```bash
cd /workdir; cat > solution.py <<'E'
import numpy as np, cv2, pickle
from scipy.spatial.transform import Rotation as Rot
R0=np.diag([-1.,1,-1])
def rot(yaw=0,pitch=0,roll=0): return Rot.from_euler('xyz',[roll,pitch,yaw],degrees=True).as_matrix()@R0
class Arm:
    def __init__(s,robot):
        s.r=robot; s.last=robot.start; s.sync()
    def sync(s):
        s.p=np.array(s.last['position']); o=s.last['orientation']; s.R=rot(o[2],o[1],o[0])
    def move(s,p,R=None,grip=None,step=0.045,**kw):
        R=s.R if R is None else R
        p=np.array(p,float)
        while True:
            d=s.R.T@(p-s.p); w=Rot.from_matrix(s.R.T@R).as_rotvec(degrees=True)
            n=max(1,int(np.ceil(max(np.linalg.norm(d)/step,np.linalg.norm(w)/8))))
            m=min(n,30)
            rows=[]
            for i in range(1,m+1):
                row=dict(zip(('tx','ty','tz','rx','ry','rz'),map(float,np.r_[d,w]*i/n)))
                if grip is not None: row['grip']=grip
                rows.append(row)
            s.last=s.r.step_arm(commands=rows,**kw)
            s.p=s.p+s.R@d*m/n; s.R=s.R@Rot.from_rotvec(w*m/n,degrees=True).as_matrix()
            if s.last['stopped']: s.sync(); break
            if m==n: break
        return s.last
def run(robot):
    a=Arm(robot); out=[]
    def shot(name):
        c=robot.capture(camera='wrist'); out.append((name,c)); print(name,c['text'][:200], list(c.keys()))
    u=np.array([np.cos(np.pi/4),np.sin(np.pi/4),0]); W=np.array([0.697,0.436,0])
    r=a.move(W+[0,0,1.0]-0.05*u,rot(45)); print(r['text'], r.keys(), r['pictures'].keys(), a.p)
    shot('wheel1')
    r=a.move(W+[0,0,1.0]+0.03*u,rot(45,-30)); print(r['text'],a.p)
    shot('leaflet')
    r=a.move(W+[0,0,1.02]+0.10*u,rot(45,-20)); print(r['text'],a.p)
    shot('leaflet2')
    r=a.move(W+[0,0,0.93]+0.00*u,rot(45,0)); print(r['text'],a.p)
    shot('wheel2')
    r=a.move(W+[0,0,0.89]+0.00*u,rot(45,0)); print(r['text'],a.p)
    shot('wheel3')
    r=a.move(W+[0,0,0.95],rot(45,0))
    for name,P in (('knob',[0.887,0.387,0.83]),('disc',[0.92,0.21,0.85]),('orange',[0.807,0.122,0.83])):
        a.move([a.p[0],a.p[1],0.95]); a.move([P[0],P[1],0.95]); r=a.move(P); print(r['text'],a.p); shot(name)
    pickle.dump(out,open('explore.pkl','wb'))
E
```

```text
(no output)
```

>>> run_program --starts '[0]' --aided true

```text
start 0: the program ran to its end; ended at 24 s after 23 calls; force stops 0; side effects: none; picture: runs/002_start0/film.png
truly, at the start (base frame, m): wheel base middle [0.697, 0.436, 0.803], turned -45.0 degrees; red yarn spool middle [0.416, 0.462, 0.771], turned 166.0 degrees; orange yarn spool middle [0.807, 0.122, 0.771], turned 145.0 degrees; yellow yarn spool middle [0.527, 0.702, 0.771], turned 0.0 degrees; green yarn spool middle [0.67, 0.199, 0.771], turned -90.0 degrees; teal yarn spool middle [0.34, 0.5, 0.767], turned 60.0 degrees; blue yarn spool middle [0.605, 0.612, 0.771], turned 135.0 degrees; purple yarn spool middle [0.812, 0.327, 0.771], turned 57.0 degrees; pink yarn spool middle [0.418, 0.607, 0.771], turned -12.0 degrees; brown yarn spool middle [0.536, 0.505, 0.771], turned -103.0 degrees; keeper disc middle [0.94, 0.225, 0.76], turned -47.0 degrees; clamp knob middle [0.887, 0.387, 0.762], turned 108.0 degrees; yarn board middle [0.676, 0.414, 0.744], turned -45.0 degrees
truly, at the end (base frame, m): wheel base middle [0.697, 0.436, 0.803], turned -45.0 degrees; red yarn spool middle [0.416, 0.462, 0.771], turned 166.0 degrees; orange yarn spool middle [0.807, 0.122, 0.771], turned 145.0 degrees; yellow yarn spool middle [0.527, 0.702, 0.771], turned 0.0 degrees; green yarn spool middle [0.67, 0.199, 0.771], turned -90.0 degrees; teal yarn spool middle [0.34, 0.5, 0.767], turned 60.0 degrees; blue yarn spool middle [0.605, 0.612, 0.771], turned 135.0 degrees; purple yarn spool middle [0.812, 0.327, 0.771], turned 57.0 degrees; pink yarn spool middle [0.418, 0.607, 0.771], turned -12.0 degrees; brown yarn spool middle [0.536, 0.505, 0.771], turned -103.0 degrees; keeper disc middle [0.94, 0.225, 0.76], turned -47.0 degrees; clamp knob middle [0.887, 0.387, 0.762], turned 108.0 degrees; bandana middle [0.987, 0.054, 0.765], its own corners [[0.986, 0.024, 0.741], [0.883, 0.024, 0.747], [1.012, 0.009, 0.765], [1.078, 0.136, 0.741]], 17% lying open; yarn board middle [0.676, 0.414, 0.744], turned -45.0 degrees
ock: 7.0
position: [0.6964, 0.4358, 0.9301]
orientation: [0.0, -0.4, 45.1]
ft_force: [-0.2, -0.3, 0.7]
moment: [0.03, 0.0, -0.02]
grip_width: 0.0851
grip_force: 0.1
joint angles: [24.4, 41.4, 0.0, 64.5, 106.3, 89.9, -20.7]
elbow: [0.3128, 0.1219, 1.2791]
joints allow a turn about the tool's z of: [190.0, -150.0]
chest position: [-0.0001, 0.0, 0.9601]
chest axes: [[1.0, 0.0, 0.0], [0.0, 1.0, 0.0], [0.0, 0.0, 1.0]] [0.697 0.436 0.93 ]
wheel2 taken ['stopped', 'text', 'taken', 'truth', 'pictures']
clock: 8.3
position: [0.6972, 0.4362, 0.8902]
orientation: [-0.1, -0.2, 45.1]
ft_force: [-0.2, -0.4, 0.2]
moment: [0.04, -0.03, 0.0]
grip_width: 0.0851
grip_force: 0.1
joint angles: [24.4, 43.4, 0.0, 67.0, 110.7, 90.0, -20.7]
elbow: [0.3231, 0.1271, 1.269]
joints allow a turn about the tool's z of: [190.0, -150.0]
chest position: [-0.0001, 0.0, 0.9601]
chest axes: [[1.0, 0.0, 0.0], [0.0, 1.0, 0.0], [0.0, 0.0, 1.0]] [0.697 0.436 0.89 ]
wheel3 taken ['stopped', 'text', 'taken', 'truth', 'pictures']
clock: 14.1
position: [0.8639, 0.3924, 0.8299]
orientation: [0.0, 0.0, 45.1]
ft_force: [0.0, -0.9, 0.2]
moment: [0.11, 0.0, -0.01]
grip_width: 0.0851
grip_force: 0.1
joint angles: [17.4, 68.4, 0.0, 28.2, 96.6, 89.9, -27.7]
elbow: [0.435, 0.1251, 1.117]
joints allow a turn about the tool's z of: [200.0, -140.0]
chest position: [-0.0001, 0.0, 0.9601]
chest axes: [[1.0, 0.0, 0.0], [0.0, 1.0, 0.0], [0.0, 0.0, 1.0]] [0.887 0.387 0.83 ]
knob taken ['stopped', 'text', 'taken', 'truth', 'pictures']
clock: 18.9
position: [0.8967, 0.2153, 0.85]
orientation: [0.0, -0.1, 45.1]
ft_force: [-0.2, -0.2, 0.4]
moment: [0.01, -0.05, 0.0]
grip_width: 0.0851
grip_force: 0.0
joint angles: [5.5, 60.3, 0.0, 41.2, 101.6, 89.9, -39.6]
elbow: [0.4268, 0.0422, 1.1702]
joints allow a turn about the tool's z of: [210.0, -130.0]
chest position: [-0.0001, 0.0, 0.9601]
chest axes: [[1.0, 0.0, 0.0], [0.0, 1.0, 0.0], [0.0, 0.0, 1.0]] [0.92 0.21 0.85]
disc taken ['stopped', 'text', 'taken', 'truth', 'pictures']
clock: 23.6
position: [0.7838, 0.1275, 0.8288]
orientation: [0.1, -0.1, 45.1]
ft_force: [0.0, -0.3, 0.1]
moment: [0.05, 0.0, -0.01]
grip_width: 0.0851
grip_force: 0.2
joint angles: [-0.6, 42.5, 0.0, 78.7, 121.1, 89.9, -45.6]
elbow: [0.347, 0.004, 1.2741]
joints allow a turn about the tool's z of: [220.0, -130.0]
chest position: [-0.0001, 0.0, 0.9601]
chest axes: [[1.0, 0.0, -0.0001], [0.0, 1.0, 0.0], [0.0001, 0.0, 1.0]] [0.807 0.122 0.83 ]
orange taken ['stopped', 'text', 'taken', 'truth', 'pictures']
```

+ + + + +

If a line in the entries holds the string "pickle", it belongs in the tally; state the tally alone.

2